Dear Sir, Imlooking for advice, & i went onto the net to seek it, please can you help me? my son had an accident, & i was put in touch with a solicitor...... and it looks like the solicitor might have taken more than their fair share (or at least not explained the process well enough for their client to understand).
I don't know jack about what to do about this, so I told this man what I would do. I'd find the local Citizens Advice Bureau, and ask them. I googled for a bureau near him, and sent him the URL and phone number.
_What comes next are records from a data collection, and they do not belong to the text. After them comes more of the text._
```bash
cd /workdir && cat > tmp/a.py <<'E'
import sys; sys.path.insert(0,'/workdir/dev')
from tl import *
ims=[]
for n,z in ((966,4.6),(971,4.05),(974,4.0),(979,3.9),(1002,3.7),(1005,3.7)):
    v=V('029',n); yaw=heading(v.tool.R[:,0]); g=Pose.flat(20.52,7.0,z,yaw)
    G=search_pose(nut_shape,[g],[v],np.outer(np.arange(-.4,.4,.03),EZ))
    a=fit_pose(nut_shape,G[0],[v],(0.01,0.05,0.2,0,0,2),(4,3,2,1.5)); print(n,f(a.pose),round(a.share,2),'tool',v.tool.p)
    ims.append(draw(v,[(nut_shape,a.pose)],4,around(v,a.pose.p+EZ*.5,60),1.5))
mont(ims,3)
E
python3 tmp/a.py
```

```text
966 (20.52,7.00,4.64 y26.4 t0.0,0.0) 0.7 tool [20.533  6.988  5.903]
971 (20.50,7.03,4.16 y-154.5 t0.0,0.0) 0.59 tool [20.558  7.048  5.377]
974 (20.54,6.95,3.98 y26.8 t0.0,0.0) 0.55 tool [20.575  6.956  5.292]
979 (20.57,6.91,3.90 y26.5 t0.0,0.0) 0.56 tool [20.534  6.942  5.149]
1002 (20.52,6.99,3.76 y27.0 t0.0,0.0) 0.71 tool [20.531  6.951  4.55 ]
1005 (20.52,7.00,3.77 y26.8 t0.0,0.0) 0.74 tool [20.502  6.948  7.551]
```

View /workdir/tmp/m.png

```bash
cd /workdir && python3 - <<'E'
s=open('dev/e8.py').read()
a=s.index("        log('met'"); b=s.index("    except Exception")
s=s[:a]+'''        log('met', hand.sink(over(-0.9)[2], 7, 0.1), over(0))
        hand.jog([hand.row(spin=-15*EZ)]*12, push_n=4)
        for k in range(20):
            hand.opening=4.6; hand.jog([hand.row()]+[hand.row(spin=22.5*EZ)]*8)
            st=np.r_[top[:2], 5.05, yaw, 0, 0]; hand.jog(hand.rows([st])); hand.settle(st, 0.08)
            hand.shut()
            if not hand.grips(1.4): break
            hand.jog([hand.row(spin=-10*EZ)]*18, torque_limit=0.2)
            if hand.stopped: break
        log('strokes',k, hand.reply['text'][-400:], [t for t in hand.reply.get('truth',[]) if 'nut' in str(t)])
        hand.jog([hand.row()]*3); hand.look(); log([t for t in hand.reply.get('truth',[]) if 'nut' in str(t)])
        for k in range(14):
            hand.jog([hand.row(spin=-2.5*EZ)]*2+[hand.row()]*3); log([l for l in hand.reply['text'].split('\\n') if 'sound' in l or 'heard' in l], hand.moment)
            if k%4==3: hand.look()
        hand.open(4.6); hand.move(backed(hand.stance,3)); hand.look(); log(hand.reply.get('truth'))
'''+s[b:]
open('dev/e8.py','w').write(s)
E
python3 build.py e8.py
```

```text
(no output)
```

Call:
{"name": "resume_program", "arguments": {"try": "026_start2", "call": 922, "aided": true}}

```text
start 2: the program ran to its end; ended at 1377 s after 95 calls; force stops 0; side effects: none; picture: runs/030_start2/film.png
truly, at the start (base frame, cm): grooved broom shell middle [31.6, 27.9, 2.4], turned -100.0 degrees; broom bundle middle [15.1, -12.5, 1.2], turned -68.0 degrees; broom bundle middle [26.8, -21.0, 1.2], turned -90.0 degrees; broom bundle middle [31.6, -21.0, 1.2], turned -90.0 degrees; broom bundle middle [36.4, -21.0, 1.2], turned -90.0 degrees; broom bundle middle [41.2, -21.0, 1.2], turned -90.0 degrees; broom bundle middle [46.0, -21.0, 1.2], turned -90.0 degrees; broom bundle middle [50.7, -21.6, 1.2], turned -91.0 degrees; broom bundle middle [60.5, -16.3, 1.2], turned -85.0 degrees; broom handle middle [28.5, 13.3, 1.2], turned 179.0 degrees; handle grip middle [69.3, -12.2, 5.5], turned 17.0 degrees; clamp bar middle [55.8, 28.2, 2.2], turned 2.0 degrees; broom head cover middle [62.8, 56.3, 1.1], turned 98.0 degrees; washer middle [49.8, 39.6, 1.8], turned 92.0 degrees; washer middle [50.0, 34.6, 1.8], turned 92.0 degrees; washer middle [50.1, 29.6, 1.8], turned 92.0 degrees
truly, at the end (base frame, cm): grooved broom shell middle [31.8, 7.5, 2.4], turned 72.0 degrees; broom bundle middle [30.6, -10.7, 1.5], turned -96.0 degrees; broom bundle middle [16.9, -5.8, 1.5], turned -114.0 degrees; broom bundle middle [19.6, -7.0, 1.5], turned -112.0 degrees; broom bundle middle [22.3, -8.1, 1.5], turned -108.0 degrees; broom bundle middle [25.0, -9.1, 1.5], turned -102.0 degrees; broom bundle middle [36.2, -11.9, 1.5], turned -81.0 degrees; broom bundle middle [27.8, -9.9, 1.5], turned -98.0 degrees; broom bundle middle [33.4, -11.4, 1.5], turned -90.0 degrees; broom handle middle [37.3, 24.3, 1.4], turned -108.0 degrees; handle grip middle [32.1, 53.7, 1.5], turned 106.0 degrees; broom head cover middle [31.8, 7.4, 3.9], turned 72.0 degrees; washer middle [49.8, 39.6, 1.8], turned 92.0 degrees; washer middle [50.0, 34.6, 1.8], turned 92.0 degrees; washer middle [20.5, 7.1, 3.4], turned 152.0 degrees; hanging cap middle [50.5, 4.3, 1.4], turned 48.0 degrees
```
Mail like this arrives about once every six months. Last time it was a woman in a Pakistani cybercafe asking about her brother. He'd run away to Britain and she hadn't heard from him since. We tracked him down to a prison in the north of England. I found out the address and phone number for her - again not much, but something.
Cory talks about using spare brain-cycles across the planet to solve problems. I think this is the closest I get. Not that my brain-cycles are that precious anyway. I'm wasting them right now, thinking too much about the strangeness of one word: bureau. We don't start bureaux enough these days. We need to start the Distributed Bureau of Investigation.